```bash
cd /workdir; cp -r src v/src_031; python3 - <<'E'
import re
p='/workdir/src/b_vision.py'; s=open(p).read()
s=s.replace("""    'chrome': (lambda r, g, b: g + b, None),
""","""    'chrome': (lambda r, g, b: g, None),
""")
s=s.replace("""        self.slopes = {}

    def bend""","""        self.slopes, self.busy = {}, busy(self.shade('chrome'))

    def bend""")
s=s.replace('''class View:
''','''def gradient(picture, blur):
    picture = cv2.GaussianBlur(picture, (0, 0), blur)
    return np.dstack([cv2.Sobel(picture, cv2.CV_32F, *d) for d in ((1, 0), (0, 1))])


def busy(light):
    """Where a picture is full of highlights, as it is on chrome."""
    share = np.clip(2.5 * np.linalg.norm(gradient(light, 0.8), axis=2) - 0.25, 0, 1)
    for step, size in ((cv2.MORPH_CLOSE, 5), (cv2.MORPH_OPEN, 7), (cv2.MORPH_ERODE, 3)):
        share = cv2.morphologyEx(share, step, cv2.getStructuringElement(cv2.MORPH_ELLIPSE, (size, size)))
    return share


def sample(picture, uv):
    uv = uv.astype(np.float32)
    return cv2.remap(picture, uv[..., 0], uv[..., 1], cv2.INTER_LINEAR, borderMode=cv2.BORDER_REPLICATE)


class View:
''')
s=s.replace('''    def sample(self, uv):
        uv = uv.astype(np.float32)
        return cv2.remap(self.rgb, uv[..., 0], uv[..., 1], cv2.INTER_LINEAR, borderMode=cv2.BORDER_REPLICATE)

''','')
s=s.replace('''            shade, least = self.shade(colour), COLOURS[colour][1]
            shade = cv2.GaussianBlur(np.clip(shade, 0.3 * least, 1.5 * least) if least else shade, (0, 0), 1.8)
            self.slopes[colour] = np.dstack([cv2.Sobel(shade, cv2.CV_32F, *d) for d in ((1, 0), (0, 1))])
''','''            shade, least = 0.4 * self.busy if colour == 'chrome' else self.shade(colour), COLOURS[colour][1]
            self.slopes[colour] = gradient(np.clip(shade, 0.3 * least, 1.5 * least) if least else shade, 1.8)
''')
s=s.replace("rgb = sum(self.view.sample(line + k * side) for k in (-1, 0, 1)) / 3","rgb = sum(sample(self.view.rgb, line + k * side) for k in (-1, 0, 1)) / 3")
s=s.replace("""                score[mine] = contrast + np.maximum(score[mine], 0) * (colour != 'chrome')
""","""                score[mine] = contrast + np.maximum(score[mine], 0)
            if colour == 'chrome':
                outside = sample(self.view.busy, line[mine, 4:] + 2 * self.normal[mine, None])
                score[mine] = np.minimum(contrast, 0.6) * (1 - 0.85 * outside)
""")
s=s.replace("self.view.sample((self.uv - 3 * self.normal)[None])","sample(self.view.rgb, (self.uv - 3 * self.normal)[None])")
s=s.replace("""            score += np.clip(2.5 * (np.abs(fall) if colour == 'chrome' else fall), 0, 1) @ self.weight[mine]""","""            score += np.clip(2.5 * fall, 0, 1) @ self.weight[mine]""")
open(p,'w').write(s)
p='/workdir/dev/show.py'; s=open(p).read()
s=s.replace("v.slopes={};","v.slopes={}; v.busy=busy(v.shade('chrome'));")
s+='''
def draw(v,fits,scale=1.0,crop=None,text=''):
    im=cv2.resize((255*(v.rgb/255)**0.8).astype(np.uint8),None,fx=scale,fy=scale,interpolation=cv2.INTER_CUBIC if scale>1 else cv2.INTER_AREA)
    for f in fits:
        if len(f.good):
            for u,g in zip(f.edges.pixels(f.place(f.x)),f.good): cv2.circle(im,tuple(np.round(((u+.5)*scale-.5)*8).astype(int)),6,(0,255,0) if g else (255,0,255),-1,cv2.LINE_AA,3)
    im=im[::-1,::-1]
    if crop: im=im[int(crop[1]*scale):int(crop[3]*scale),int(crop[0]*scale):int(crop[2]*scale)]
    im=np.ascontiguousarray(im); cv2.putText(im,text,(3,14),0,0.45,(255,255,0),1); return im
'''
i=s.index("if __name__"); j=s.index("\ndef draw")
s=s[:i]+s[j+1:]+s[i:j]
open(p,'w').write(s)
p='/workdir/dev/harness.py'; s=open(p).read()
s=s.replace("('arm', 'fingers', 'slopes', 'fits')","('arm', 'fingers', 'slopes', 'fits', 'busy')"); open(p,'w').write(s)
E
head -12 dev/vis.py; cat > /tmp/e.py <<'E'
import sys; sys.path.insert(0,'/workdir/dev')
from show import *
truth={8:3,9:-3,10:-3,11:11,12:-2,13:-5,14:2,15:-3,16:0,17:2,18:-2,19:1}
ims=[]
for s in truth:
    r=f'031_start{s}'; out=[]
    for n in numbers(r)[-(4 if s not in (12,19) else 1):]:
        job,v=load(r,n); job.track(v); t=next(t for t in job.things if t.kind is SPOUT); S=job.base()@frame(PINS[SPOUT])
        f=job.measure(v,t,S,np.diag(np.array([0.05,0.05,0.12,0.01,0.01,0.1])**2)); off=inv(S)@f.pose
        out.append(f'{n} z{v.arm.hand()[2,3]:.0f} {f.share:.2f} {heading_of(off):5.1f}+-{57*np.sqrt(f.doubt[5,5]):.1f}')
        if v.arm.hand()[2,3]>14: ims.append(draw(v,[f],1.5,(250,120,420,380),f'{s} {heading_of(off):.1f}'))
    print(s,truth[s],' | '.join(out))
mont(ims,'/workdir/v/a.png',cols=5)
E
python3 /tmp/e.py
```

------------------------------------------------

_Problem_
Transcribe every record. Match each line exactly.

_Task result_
```bash
cd /workdir; cp -r src v/src_031; python3 - <<'E'
import re
p='/workdir/src/b_vision.py'; s=open(p).read()
s=s.replace("""    'chrome': (lambda r, g, b: g + b, None),
""","""    'chrome': (lambda r, g, b: g, None),
""")
s=s.replace("""        self.slopes = {}

    def bend""","""        self.slopes, self.busy = {}, busy(self.shade('chrome'))

    def bend""")
s=s.replace('''class View:
''','''def gradient(picture, blur):
    picture = cv2.GaussianBlur(picture, (0, 0), blur)
    return np.dstack([cv2.Sobel(picture, cv2.CV_32F, *d) for d in ((1, 0), (0, 1))])


def busy(light):
    """Where a picture is full of highlights, as it is on chrome."""
    share = np.clip(2.5 * np.linalg.norm(gradient(light, 0.8), axis=2) - 0.25, 0, 1)
    for step, size in ((cv2.MORPH_CLOSE, 5), (cv2.MORPH_OPEN, 7), (cv2.MORPH_ERODE, 3)):
        share = cv2.morphologyEx(share, step, cv2.getStructuringElement(cv2.MORPH_ELLIPSE, (size, size)))
    return share


def sample(picture, uv):
    uv = uv.astype(np.float32)
    return cv2.remap(picture, uv[..., 0], uv[..., 1], cv2.INTER_LINEAR, borderMode=cv2.BORDER_REPLICATE)


class View:
''')
s=s.replace('''    def sample(self, uv):
        uv = uv.astype(np.float32)
        return cv2.remap(self.rgb, uv[..., 0], uv[..., 1], cv2.INTER_LINEAR, borderMode=cv2.BORDER_REPLICATE)

''','')
s=s.replace('''            shade, least = self.shade(colour), COLOURS[colour][1]
            shade = cv2.GaussianBlur(np.clip(shade, 0.3 * least, 1.5 * least) if least else shade, (0, 0), 1.8)
            self.slopes[colour] = np.dstack([cv2.Sobel(shade, cv2.CV_32F, *d) for d in ((1, 0), (0, 1))])
''','''            shade, least = 0.4 * self.busy if colour == 'chrome' else self.shade(colour), COLOURS[colour][1]
            self.slopes[colour] = gradient(np.clip(shade, 0.3 * least, 1.5 * least) if least else shade, 1.8)
''')
s=s.replace("rgb = sum(self.view.sample(line + k * side) for k in (-1, 0, 1)) / 3","rgb = sum(sample(self.view.rgb, line + k * side) for k in (-1, 0, 1)) / 3")
s=s.replace("""                score[mine] = contrast + np.maximum(score[mine], 0) * (colour != 'chrome')
""","""                score[mine] = contrast + np.maximum(score[mine], 0)
            if colour == 'chrome':
                outside = sample(self.view.busy, line[mine, 4:] + 2 * self.normal[mine, None])
                score[mine] = np.minimum(contrast, 0.6) * (1 - 0.85 * outside)
""")
s=s.replace("self.view.sample((self.uv - 3 * self.normal)[None])","sample(self.view.rgb, (self.uv - 3 * self.normal)[None])")
s=s.replace("""            score += np.clip(2.5 * (np.abs(fall) if colour == 'chrome' else fall), 0, 1) @ self.weight[mine]""","""            score += np.clip(2.5 * fall, 0, 1) @ self.weight[mine]""")
open(p,'w').write(s)
p='/workdir/dev/show.py'; s=open(p).read()
s=s.replace("v.slopes={};","v.slopes={}; v.busy=busy(v.shade('chrome'));")
s+='''
def draw(v,fits,scale=1.0,crop=None,text=''):
    im=cv2.resize((255*(v.rgb/255)**0.8).astype(np.uint8),None,fx=scale,fy=scale,interpolation=cv2.INTER_CUBIC if scale>1 else cv2.INTER_AREA)
    for f in fits:
        if len(f.good):
            for u,g in zip(f.edges.pixels(f.place(f.x)),f.good): cv2.circle(im,tuple(np.round(((u+.5)*scale-.5)*8).astype(int)),6,(0,255,0) if g else (255,0,255),-1,cv2.LINE_AA,3)
    im=im[::-1,::-1]
    if crop: im=im[int(crop[1]*scale):int(crop[3]*scale),int(crop[0]*scale):int(crop[2]*scale)]
    im=np.ascontiguousarray(im); cv2.putText(im,text,(3,14),0,0.45,(255,255,0),1); return im
'''
i=s.index("if __name__"); j=s.index("\ndef draw")
s=s[:i]+s[j+1:]+s[i:j]
open(p,'w').write(s)
p='/workdir/dev/harness.py'; s=open(p).read()
s=s.replace("('arm', 'fingers', 'slopes', 'fits')","('arm', 'fingers', 'slopes', 'fits', 'busy')"); open(p,'w').write(s)
E
head -12 dev/vis.py; cat > /tmp/e.py <<'E'
import sys; sys.path.insert(0,'/workdir/dev')
from show import *
truth={8:3,9:-3,10:-3,11:11,12:-2,13:-5,14:2,15:-3,16:0,17:2,18:-2,19:1}
ims=[]
for s in truth:
    r=f'031_start{s}'; out=[]
    for n in numbers(r)[-(4 if s not in (12,19) else 1):]:
        job,v=load(r,n); job.track(v); t=next(t for t in job.things if t.kind is SPOUT); S=job.base()@frame(PINS[SPOUT])
        f=job.measure(v,t,S,np.diag(np.array([0.05,0.05,0.12,0.01,0.01,0.1])**2)); off=inv(S)@f.pose
        out.append(f'{n} z{v.arm.hand()[2,3]:.0f} {f.share:.2f} {heading_of(off):5.1f}+-{57*np.sqrt(f.doubt[5,5]):.1f}')
        if v.arm.hand()[2,3]>14: ims.append(draw(v,[f],1.5,(250,120,420,380),f'{s} {heading_of(off):.1f}'))
    print(s,truth[s],' | '.join(out))
mont(ims,'/workdir/v/a.png',cols=5)
E
python3 /tmp/e.py
```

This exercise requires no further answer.